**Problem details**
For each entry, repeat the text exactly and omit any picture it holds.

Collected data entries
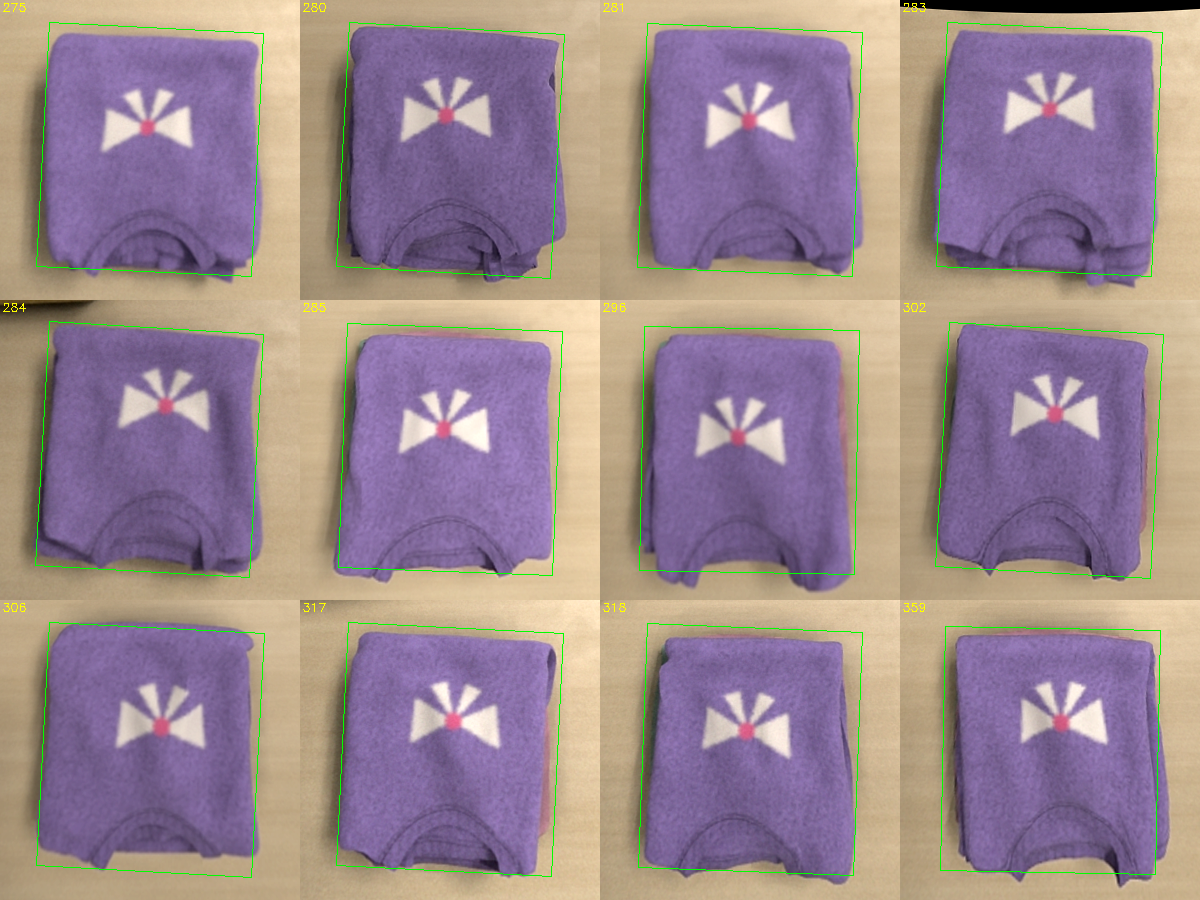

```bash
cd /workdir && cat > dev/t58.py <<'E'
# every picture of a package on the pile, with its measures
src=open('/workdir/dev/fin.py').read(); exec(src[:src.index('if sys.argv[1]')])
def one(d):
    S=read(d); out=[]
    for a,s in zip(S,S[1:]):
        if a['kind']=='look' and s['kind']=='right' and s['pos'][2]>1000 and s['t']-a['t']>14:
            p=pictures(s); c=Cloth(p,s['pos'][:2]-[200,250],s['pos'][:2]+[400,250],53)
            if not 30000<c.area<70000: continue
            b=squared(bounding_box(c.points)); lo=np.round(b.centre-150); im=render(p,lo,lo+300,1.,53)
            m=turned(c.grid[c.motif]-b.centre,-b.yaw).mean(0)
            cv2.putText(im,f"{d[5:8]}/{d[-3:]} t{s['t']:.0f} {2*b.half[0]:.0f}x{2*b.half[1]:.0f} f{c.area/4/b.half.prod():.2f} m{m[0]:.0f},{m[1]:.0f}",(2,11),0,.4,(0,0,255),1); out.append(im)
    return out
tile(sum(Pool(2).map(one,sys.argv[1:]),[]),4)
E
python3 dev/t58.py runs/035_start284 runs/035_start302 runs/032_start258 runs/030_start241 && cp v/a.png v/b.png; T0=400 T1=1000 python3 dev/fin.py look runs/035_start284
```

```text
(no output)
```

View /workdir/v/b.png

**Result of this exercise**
```bash
cd /workdir && cat > dev/t58.py <<'E'
# every picture of a package on the pile, with its measures
src=open('/workdir/dev/fin.py').read(); exec(src[:src.index('if sys.argv[1]')])
def one(d):
    S=read(d); out=[]
    for a,s in zip(S,S[1:]):
        if a['kind']=='look' and s['kind']=='right' and s['pos'][2]>1000 and s['t']-a['t']>14:
            p=pictures(s); c=Cloth(p,s['pos'][:2]-[200,250],s['pos'][:2]+[400,250],53)
            if not 30000<c.area<70000: continue
            b=squared(bounding_box(c.points)); lo=np.round(b.centre-150); im=render(p,lo,lo+300,1.,53)
            m=turned(c.grid[c.motif]-b.centre,-b.yaw).mean(0)
            cv2.putText(im,f"{d[5:8]}/{d[-3:]} t{s['t']:.0f} {2*b.half[0]:.0f}x{2*b.half[1]:.0f} f{c.area/4/b.half.prod():.2f} m{m[0]:.0f},{m[1]:.0f}",(2,11),0,.4,(0,0,255),1); out.append(im)
    return out
tile(sum(Pool(2).map(one,sys.argv[1:]),[]),4)
E
python3 dev/t58.py runs/035_start284 runs/035_start302 runs/032_start258 runs/030_start241 && cp v/a.png v/b.png; T0=400 T1=1000 python3 dev/fin.py look runs/035_start284
```

```text
(no output)
```

View /workdir/v/b.png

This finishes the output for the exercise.